Я спрятал драгоценность в папку, прошелся по кабинету, чтобы успокоиться. Наконец уселся и будничным голосом спросил:
– Знаете, сколько лет хранила Наталья Орестовна свои драгоценности, в том числе и брошь? – Дорфман молча глядела на меня. – Около шестидесяти! Много бед пронеслось над ее головой, но она не продала ни одну, понимаете, ни одну вещицу, чтобы как-то облегчить жизнь. У нее была дочь, она тяжело болела, умерла молодой. Так вот, Лозинская не пожертвовала даже частью драгоценностей, что бы спасти ее! И вы утверждаете, что она подарила вам брошь?
– Бывают и исключения, – негромко заметила Вера Герасимовна.
– Согласен. Но это – не тот случай.
Я тут же выписал протокол задержания Дорфман, подал ей и сказал, чтобы прочла и расписалась.
– Вы меня задерживаете? Но за что?
Я ответил, что у нас есть веские основания подозревать ее в соучастии в убийстве Лозинской, и разъяснил, почему возникло это подозрение.
– Клянусь вам… – Она приложила обе руки к груди.
– Это – не аргумент.
– Чем же доказать мою невиновность?
– Фактами.
– Умоляю, не задерживайте меня… Что я должна сделать, чтобы вы поверили?

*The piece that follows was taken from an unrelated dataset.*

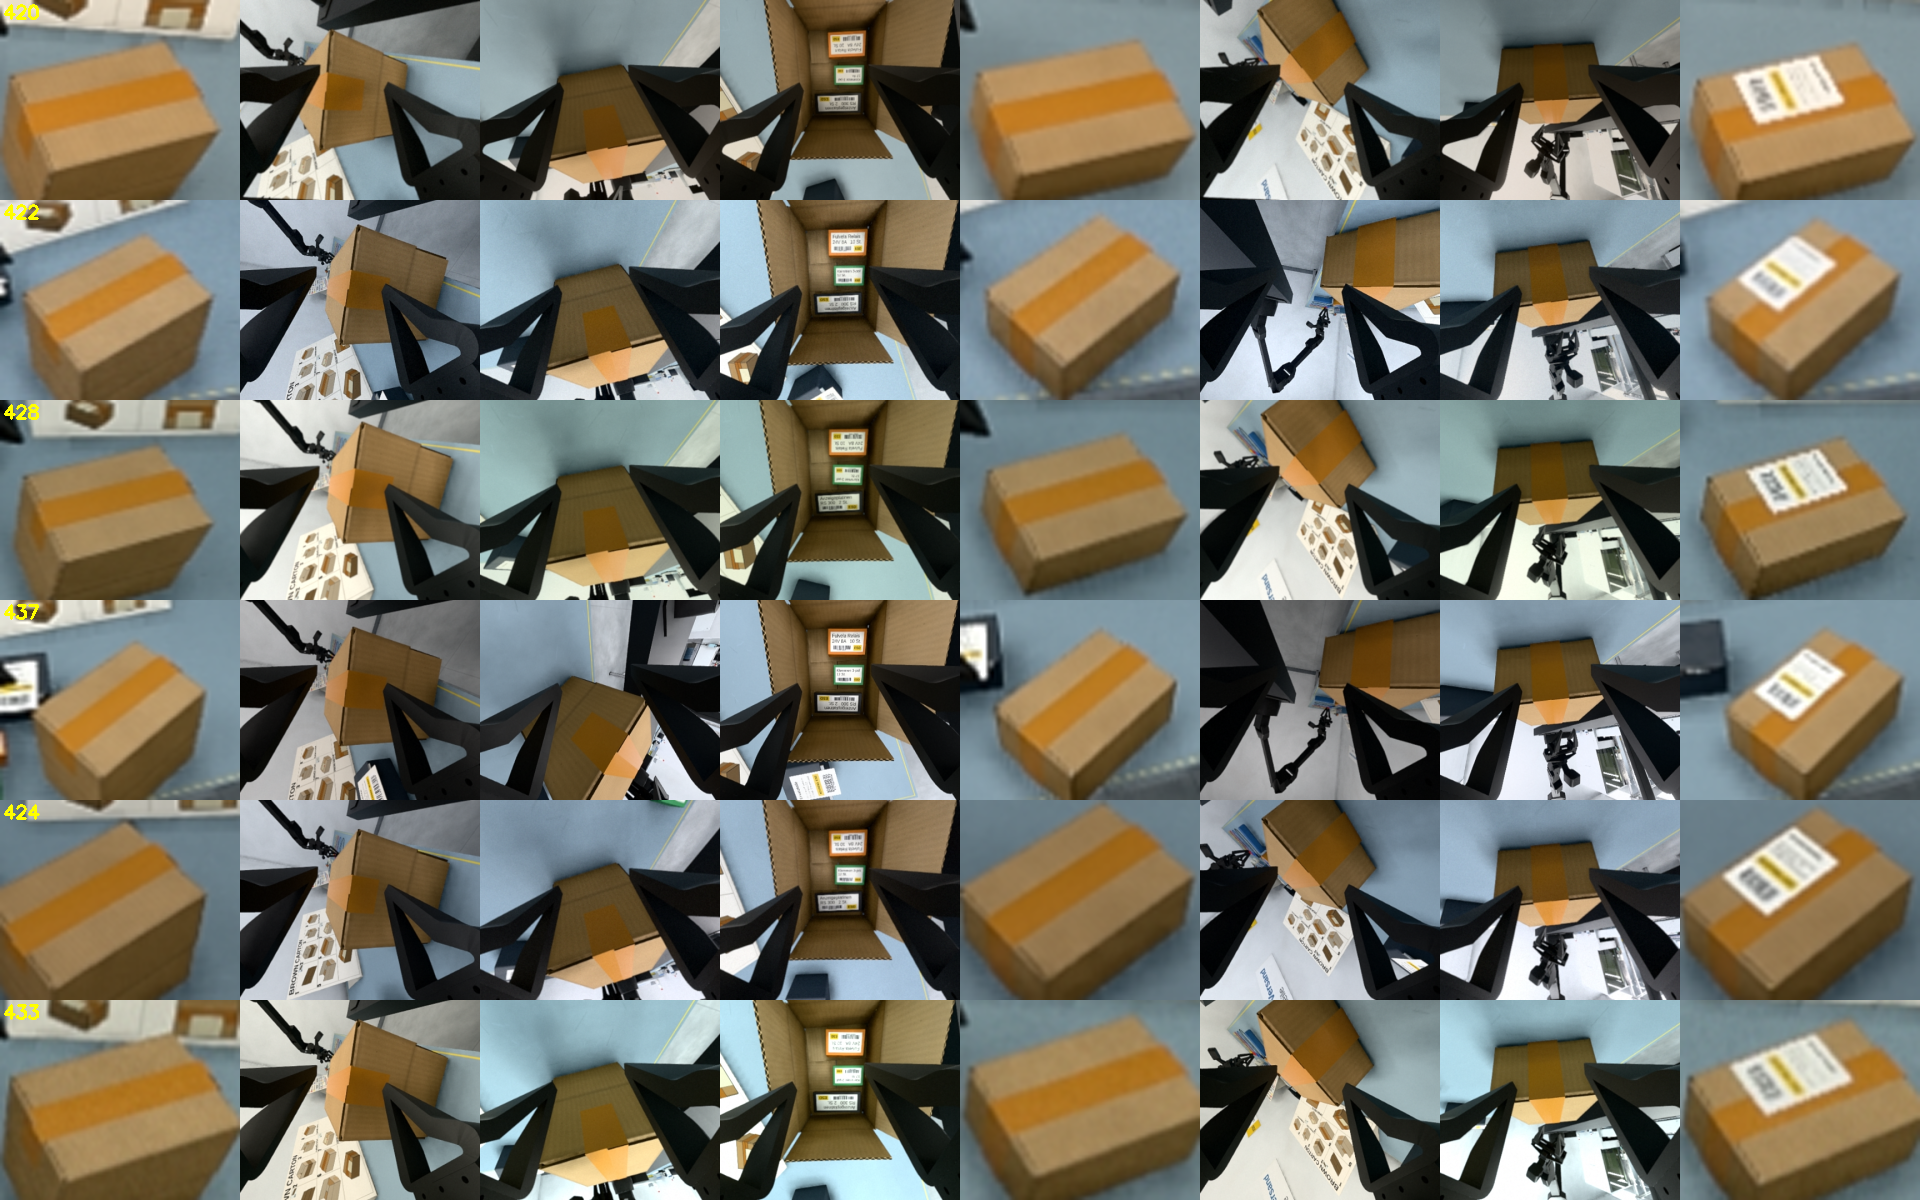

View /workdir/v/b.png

– Единственное – сказать правду.
– Я сказала ее!
Она машинально подписалась, а я передал протокол задержания вызванному работнику милиции, негромко сказав:
– Уведите ее, пожалуйста. Печать на протоколе поставлю потом.
Я посидел еще некоторое время, с надеждой посматривая на телефон, но он молчал. На дворе было темно – шел одиннадцатый час… Заперев кабинет, спустился в дежурную часть, чтобы оставить там ключ. По дороге встретился работник милиции, который увел Дорфман. Он молча подал протокол ее личного обыска, из которого явствовало, что у нее ничего не изъято.
– Ну, как? – спросил я.
– Нормально… Молча пошла со мной. Думал, устроит истерику, когда буду заводить в камеру, но все обошлось.
Выйдя из здания МВД, я побрел по улице, продолжая думать над тем, где сейчас может находиться Ахра. Чувствуя, что у правого виска покалывает, поймал такси и поехал на работу. Еще битый час сидел, завороженно глядя на телефон, но он был нем… Потом запер уголовное дело и брошь в сейф и поехал домой – головная боль все усиливалась…
Меня разбудили посреди ночи, в третьем часу.
– Давно тебя в такое время не беспокоили, – сонно проговорила Манана. После перехода на работу в прокуратуру республики я еще ни разу не выезжал на происшествия ночью.
Я молча оделся. В милицейской машине сидели двое знакомых ребят из горотдела. За рулем – Гурам.
– Что, уже задержали? – спросил я, усаживаясь рядом с ним.
– Кого? – Гурам искоса посмотрел на меня.
– Да одного, – ответил я, с надеждой ожидая, что он скажет, что интересующий меня человек задержан.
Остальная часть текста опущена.